AOM (Acute Otitis Media)
Either current AOM or a history suggesting recent or recurrent episodes of AOM

O.E (Otitis Externa)
This includes the common complaint of chronically itching ear, often with no physical signs on examination. It also includes acute or chronic, diffuse or furuncular, bacterial or fungal O.E.

Tinnitus
Only recorded when this is the main complaint in that ear.

Glue (Middle ear effusion)
Fluid of thick or watery consistency, short or long duration in middle ear.

Myringitis
Granulations on the tympanic membrane without any apparent perforation or pocket. AA CSOM. When perforations or pockets are apparent then the main diagnosis will be TT or AA

Wax
Only use this when it is the main diagnosis for that ear. Sometimes it appears to be the main problem and has to be revised after syringing/cleaning the ear.

Dry/Atelectatic
This means either a dry pocket of part of the drum or total atelectasis with retraction of all the tympanic membrane. The pocket should be dry, with no granulations, containing no keratin/cholesteatoma and having no history of recurrent discharge (if there is discharge the ear should be classed as AA CSOM). The pocket or erosion may be of the pars flaccida or pars tensa.

CHL
Only to be used when the drum is intact and the main problem is conductive hearing loss. Please record in all cases whether your presumed diagnosis is otosclerosis Yes or No. The computer database requires an answer to this question.

SNHL

Mild/Moderate/Severe/Profound
Record when sensori-neural hearing loss is the main problem in that ear. The database requires an answer to the question: mild, moderate, severe or profound loss, for each ear.

Dumb
If the answer is profound it requires an answer to the question: is the patient dumb (unable to speak) yes/no.

Other
Can put any details here for any other condition. Certain ‘Others’ occur often enough to make it easier if you put them in identical word form so that the computer will aggregate them. E.g. Meatal atresia, impetigo, rhinitis, goitre, foreign body in ear, pre-auricular sinus, otalgia (when despite examination of referral sites no cause is apparent), dental etc.

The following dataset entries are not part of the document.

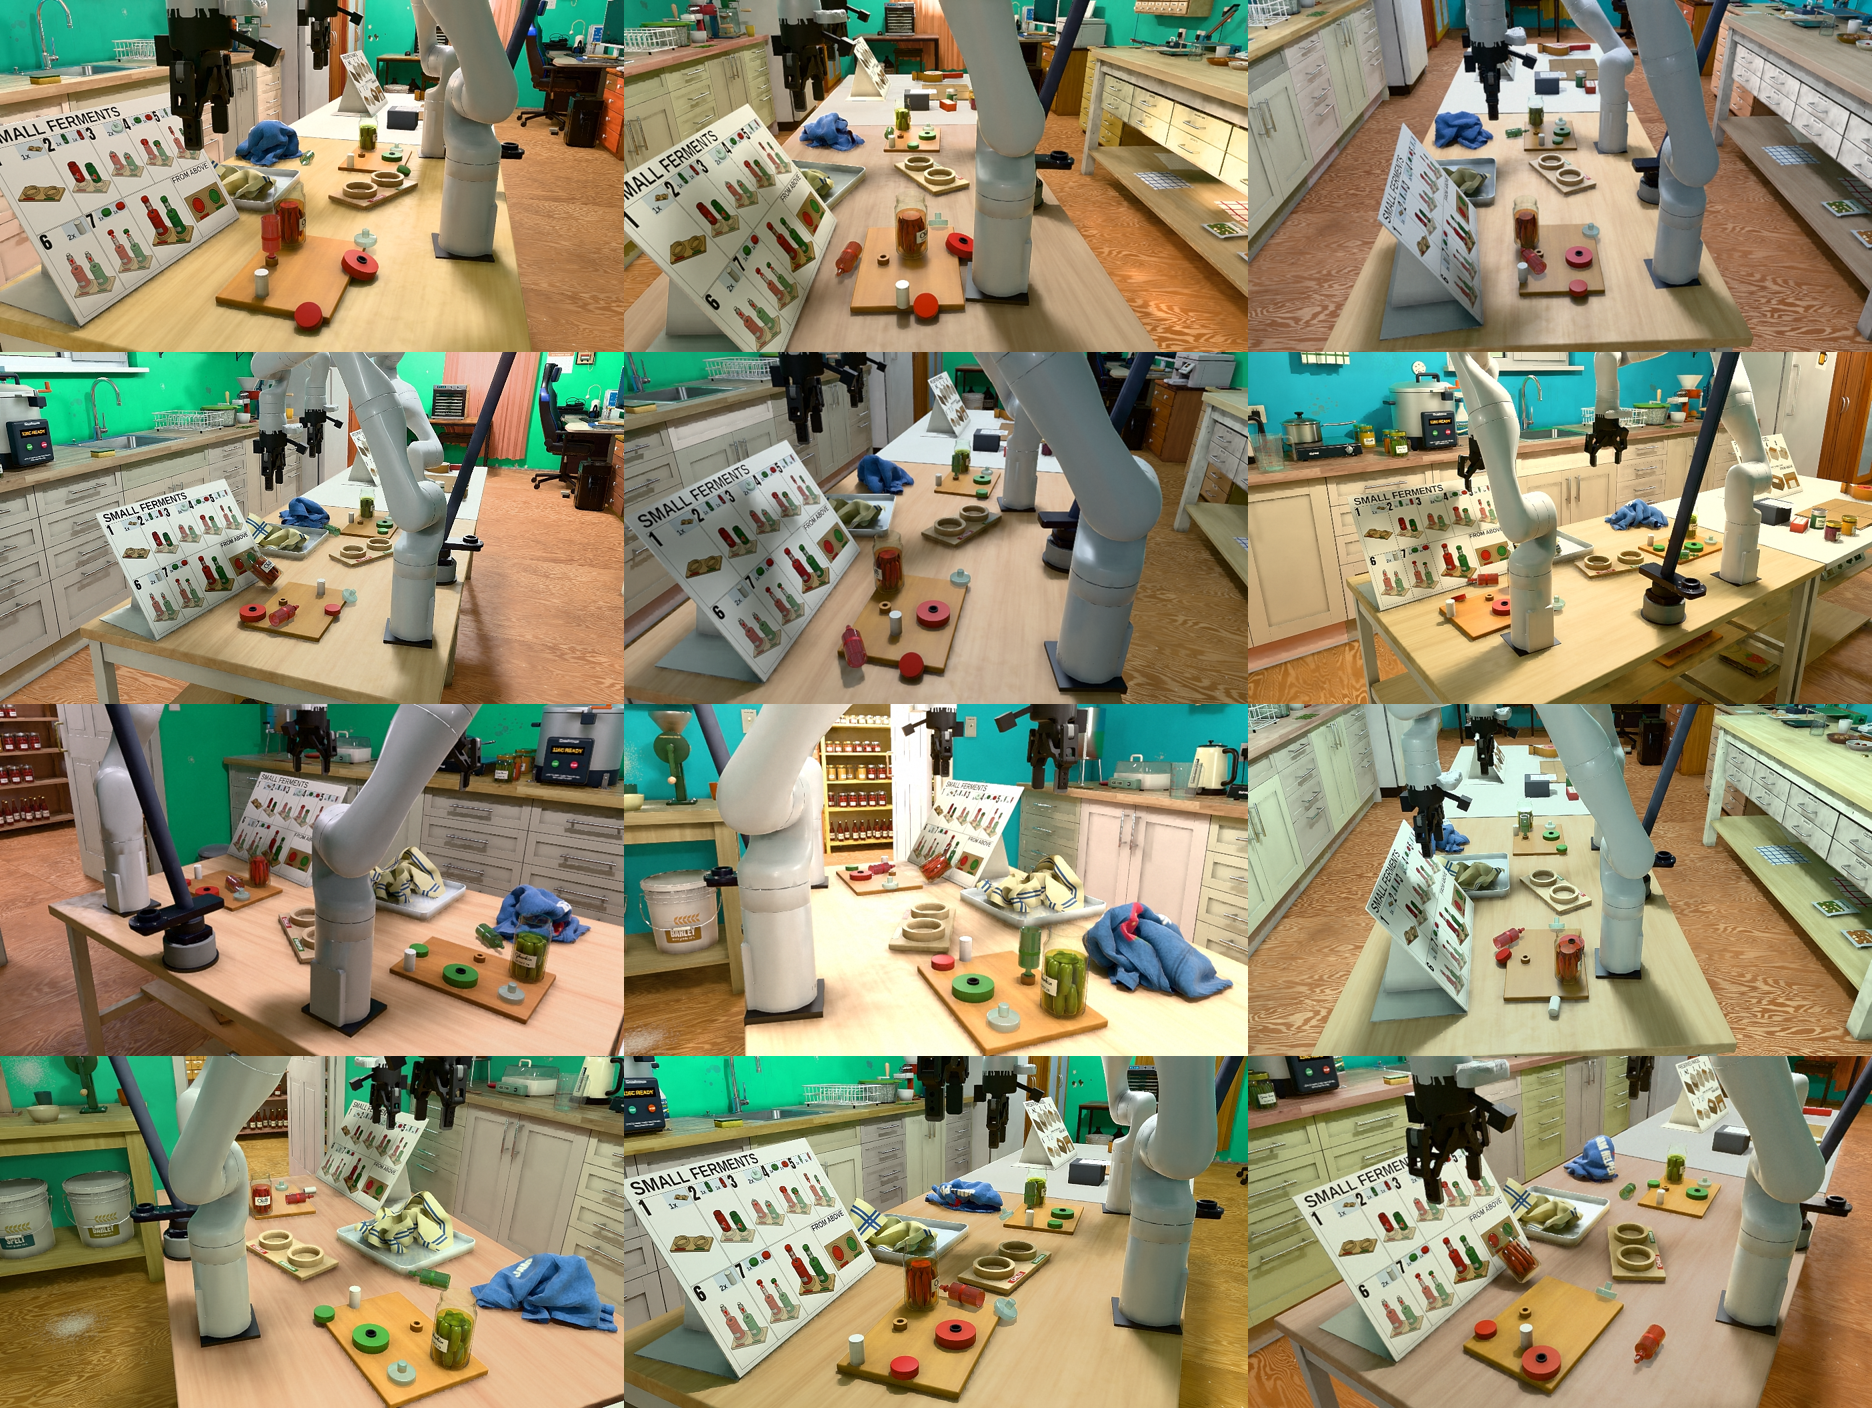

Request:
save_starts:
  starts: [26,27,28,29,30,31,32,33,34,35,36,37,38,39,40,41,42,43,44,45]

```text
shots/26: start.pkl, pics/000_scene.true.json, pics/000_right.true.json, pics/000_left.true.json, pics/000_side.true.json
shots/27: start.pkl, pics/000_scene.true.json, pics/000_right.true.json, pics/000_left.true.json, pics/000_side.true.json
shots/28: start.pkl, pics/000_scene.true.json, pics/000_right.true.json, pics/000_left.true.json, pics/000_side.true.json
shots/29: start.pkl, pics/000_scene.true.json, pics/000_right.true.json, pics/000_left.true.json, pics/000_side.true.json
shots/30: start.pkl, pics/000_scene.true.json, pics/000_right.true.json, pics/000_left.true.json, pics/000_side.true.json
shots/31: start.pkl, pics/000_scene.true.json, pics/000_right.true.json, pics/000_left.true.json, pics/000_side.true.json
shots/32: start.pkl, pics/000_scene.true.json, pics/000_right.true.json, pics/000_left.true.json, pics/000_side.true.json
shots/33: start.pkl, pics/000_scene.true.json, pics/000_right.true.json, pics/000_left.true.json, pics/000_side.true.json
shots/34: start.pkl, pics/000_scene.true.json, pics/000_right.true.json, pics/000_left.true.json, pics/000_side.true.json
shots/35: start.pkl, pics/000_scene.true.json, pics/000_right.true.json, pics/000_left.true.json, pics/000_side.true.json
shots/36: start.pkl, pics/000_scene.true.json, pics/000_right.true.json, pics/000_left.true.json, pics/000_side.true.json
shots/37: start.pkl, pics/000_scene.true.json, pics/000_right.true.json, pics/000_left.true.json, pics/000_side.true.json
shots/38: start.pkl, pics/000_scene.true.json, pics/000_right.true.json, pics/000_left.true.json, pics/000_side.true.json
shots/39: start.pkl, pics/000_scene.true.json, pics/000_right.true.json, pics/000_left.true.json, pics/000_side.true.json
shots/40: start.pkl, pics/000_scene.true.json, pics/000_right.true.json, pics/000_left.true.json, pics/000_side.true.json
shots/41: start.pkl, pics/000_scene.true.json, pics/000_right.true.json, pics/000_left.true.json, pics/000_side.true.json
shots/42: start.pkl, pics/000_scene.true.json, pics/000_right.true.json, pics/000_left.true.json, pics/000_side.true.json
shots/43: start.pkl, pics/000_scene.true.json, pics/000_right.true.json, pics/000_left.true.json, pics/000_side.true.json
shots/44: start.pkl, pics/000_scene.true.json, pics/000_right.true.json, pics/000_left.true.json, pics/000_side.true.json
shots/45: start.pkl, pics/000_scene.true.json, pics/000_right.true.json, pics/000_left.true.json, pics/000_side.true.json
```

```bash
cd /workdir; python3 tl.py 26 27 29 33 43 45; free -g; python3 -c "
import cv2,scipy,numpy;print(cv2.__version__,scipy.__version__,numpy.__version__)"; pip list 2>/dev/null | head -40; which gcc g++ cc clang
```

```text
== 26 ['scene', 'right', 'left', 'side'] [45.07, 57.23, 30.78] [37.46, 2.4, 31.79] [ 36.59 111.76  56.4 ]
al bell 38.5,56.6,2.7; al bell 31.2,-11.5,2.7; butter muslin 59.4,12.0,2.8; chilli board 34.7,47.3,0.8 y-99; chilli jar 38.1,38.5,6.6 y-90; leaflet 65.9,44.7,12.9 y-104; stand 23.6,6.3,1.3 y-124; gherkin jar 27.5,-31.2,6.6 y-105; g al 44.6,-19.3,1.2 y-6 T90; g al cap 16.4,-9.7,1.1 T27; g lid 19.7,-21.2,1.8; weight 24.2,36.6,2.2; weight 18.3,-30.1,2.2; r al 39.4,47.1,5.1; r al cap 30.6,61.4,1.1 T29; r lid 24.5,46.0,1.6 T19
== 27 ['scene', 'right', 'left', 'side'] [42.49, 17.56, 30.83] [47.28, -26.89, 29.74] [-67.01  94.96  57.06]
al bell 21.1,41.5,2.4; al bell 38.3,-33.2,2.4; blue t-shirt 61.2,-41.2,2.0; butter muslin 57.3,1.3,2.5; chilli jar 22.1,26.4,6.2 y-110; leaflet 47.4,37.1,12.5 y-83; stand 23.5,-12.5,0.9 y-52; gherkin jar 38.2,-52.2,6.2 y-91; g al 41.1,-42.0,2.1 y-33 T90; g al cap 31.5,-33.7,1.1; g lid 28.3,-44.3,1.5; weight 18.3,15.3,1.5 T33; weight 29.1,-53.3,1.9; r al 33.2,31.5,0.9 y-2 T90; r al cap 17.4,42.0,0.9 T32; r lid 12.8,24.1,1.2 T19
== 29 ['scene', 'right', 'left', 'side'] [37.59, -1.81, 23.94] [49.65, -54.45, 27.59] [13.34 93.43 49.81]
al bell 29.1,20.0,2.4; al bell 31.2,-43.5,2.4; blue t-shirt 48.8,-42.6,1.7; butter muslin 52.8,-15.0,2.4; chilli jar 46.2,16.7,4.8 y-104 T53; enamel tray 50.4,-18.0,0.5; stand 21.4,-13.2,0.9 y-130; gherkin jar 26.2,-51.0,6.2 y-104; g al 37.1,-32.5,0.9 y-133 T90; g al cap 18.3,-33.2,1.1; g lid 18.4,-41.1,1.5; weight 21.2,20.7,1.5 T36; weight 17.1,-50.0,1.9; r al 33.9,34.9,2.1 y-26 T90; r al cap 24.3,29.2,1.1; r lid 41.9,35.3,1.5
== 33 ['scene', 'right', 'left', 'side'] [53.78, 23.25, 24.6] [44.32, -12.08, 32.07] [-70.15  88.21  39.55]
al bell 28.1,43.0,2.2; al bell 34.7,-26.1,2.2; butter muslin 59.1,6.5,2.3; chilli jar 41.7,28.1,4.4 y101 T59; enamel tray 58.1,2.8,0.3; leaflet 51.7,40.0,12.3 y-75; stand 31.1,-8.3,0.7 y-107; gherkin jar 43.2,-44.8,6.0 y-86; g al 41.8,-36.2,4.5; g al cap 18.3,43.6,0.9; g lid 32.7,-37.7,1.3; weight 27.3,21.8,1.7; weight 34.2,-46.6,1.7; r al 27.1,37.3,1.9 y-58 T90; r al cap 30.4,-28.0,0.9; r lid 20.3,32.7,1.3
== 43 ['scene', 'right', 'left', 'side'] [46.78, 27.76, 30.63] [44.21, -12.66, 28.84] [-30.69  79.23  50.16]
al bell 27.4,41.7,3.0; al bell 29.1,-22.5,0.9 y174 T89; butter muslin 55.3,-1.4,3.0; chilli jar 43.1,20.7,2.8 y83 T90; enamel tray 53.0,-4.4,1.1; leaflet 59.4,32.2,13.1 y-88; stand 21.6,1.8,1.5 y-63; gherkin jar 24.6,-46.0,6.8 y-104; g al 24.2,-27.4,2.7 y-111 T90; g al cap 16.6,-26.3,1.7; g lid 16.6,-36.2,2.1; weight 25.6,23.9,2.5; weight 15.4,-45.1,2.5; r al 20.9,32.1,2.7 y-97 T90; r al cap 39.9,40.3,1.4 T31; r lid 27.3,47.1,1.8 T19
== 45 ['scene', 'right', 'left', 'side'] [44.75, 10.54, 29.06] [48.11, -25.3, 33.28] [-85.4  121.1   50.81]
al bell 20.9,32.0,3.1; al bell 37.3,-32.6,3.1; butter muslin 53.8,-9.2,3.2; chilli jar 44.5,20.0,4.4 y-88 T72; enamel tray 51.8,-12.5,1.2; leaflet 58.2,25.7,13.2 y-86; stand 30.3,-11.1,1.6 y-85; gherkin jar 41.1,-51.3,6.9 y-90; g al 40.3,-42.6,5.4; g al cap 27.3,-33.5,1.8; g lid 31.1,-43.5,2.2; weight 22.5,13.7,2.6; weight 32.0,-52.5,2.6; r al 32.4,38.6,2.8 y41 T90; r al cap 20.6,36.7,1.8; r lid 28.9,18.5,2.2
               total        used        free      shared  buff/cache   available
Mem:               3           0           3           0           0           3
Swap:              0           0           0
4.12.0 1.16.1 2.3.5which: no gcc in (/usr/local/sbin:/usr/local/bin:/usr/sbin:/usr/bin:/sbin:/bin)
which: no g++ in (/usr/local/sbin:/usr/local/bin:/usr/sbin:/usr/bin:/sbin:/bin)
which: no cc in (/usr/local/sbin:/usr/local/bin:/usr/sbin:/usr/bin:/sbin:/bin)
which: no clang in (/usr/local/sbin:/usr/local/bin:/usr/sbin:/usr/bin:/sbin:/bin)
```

In the case of ears which have had surgery, especially on our own camps, please put some essential details on the card such as when and where done, what operation appears to have been done and the result, such as wet/dry, hearing level. Send the patient for audio and ensure they annotate it as post-op. Fill out a separate post-op record sheet, available in OPD. If the patient has their operation papers with them make a note of the op date and the camp place and patient number. (the number and place are essential). Only with as much info as possible can we trace them and assess our results. Please record the details including patient number, not just on the patient record but also separately to help us to search out their records.


Other information on the patient record

- Medicines: please record the information such as drops in the section provided.
- Audios: write the request and say if it is only needed if e.g. the patient agrees to surgery
- Syringing: if the wax looks hard it may be best to prescribe wax drops for 2-3 days then return for syringing. If there is much discharge it is often quicker to ask for gentle syringing before trying to mop the ear.
- Hearing aid: write the request here
- Operation: write the proposed operation and side (which may depend on a subsequent audio)
- Write the level of priority e.g. low, medium, high, very high
- Even when we know that we cannot operate on this patient due to lack of time, still write the planned treatment so that if they ask other doctors it is clear what is needed and they may be able to obtain help elsewhere.